I have ADHD, and my therapist has confirmed it, just like the results of ADHD tests. He isn’t bad, he greatly helps me with my depression. However, he doesn’t provide an official diagnosis nor prescribe pills.
He says it’s my trait and that I should learn to live with it. Like, take more breaks, find a motivation. Easy to say, hard to do. I can’t keep up with the strategies he suggests, and I feel like I’m not trying hard enough.
The world doesn’t wait for me. This trait is ruining my work and my routine, and it’s stealing my money and my time. I can’t start tasks, I can’t concentrate, and I can’t do anything boring or unpleasant.
For example, I can stare at a wall in the middle of a work task, with my hand over the keyboard, and lose myself in thoughts about my hobby. And I don’t give a damn at this moment about all my reminders, the absence of irritants, and so on.
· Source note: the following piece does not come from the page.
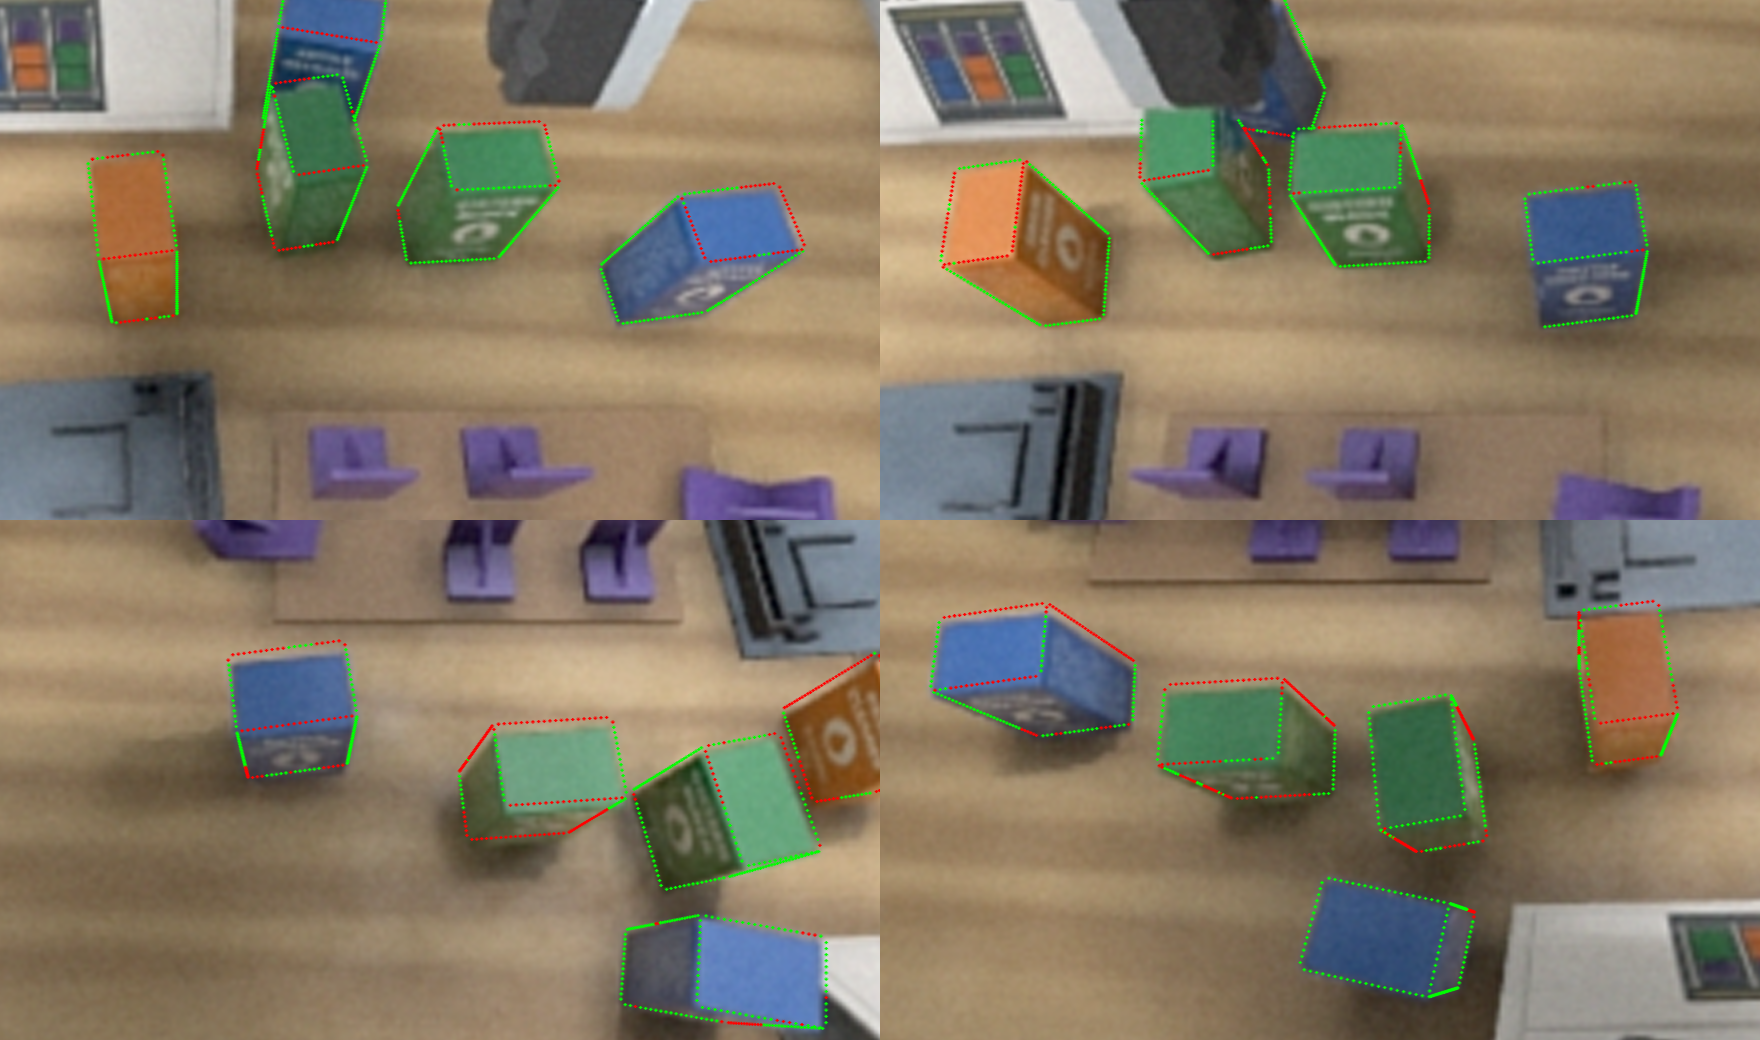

Of course, sometimes I can force myself “just to do it”, but it costs a ton of energy (btw, because of my depression, I have a tiny amount of energy). It often requires a ton of luck, too.
Is this normal? Am I just complaining?


People often need to try multiple doctors before one clicks and their ability to help aligns with what you need.
Clearly this therapist cannot help you with ADHD. I don’t think it’s a bad perspective that these are still traits and we do need to learn to live with them but I would still suggest a new one if possible.
Many of us need medication to adhere to modern society productivity requirements and that is literally not our fault.